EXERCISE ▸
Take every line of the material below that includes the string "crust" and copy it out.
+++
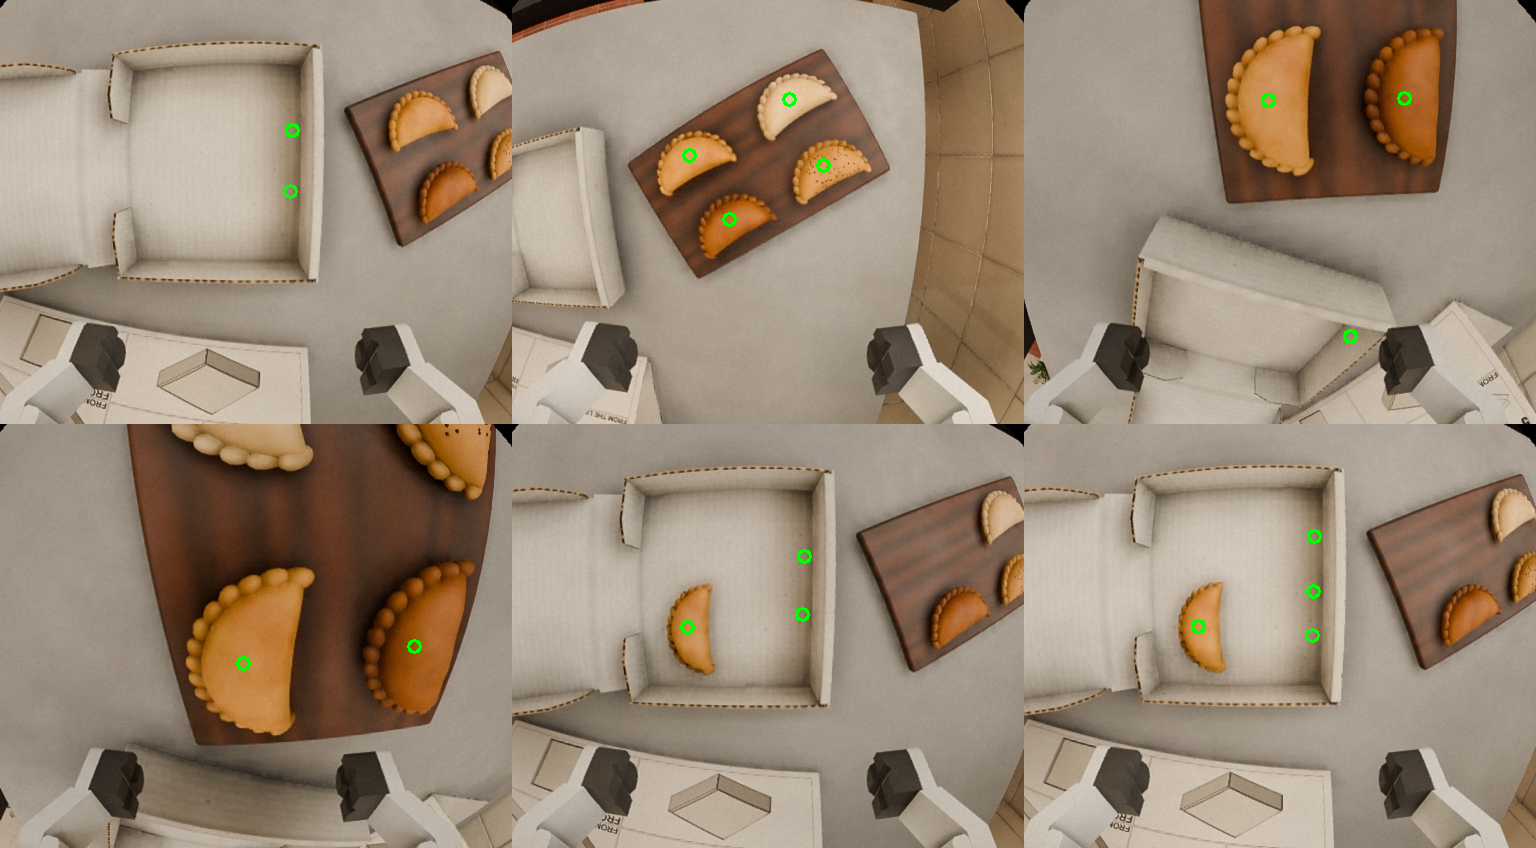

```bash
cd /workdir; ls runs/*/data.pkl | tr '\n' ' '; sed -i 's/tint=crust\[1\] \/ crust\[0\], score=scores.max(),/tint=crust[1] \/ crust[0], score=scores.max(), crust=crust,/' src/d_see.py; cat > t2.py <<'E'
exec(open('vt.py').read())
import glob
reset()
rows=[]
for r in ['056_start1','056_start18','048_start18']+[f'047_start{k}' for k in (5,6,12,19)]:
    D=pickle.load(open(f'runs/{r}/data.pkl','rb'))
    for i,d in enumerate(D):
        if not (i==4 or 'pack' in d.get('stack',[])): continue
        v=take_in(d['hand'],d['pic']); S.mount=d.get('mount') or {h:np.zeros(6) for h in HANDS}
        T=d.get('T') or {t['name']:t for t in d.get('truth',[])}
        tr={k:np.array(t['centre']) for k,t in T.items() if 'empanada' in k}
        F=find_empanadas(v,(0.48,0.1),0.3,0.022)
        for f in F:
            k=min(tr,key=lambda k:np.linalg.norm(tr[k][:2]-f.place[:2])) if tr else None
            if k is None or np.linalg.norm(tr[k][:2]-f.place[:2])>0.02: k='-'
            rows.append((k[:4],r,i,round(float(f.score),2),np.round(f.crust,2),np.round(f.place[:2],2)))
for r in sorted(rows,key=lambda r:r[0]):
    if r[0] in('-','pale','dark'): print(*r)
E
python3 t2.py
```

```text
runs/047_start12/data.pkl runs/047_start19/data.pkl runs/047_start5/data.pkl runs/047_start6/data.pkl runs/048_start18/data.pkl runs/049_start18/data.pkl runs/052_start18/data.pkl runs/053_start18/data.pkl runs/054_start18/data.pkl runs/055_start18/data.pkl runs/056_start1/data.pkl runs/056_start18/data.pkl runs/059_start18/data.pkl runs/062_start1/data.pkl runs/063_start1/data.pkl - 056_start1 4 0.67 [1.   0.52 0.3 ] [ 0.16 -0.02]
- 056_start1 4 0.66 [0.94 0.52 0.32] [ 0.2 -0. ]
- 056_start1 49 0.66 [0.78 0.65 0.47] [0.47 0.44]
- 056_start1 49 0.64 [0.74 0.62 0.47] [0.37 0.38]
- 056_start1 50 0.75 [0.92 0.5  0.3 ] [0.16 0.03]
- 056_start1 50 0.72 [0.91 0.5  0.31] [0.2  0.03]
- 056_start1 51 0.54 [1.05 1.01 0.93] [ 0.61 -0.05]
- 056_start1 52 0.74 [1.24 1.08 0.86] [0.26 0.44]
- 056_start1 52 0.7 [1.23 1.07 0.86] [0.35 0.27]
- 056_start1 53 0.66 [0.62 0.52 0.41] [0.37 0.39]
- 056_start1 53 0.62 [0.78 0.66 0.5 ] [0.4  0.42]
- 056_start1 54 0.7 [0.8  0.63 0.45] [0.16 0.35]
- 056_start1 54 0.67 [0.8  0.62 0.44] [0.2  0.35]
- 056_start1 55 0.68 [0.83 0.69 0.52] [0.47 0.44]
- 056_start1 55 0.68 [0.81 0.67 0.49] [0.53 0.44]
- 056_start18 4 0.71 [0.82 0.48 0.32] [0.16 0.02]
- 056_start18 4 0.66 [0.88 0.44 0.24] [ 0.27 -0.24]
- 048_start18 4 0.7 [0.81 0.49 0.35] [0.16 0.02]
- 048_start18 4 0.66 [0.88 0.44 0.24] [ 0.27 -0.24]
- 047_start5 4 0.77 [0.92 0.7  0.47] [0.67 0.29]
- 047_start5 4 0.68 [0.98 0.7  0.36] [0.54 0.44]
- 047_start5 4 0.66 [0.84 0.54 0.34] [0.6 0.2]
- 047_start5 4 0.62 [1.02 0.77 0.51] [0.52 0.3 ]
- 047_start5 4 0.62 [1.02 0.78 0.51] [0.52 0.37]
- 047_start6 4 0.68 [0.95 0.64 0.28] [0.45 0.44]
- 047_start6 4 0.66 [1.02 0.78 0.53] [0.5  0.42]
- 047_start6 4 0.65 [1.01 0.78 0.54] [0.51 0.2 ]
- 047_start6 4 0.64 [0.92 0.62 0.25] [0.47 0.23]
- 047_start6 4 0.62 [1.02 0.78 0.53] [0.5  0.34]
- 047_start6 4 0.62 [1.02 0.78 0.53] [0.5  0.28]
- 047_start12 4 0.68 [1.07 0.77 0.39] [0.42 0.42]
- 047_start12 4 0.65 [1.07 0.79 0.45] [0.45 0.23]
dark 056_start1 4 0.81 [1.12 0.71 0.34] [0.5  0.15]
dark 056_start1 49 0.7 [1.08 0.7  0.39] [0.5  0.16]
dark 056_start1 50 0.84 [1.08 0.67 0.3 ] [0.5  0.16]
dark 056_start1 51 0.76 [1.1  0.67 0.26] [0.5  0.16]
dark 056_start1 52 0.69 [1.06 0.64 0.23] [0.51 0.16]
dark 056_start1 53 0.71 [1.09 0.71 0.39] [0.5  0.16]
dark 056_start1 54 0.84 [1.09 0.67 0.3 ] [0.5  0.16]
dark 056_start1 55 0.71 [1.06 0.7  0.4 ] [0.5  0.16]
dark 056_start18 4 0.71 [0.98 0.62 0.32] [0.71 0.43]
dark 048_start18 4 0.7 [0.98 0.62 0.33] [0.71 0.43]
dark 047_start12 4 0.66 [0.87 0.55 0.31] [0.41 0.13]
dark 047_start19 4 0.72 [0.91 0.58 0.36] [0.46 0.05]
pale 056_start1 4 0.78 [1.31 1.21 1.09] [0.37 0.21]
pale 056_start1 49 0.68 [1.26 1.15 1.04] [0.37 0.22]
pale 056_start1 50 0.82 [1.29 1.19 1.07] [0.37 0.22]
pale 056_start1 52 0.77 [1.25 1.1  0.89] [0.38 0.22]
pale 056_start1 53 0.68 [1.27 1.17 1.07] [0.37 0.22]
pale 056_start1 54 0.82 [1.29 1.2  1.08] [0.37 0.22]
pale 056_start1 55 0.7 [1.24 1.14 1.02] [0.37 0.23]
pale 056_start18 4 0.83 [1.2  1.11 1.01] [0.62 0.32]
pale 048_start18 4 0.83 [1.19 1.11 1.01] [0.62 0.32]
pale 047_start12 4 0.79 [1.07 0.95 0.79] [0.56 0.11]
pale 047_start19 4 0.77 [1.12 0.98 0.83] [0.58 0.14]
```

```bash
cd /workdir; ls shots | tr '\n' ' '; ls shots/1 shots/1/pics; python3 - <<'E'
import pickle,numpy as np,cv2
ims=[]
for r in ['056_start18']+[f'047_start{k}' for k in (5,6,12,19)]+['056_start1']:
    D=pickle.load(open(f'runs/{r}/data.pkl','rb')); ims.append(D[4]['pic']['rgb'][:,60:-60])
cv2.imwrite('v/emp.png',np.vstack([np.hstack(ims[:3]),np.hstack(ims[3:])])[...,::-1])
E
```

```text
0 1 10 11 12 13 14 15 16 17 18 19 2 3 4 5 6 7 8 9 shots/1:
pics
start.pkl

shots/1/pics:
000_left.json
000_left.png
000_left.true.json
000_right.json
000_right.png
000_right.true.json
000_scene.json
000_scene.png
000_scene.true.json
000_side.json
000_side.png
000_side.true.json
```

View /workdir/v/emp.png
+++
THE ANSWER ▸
cd /workdir; ls runs/*/data.pkl | tr '\n' ' '; sed -i 's/tint=crust\[1\] \/ crust\[0\], score=scores.max(),/tint=crust[1] \/ crust[0], score=scores.max(), crust=crust,/' src/d_see.py; cat > t2.py <<'E'
            rows.append((k[:4],r,i,round(float(f.score),2),np.round(f.crust,2),np.round(f.place[:2],2)))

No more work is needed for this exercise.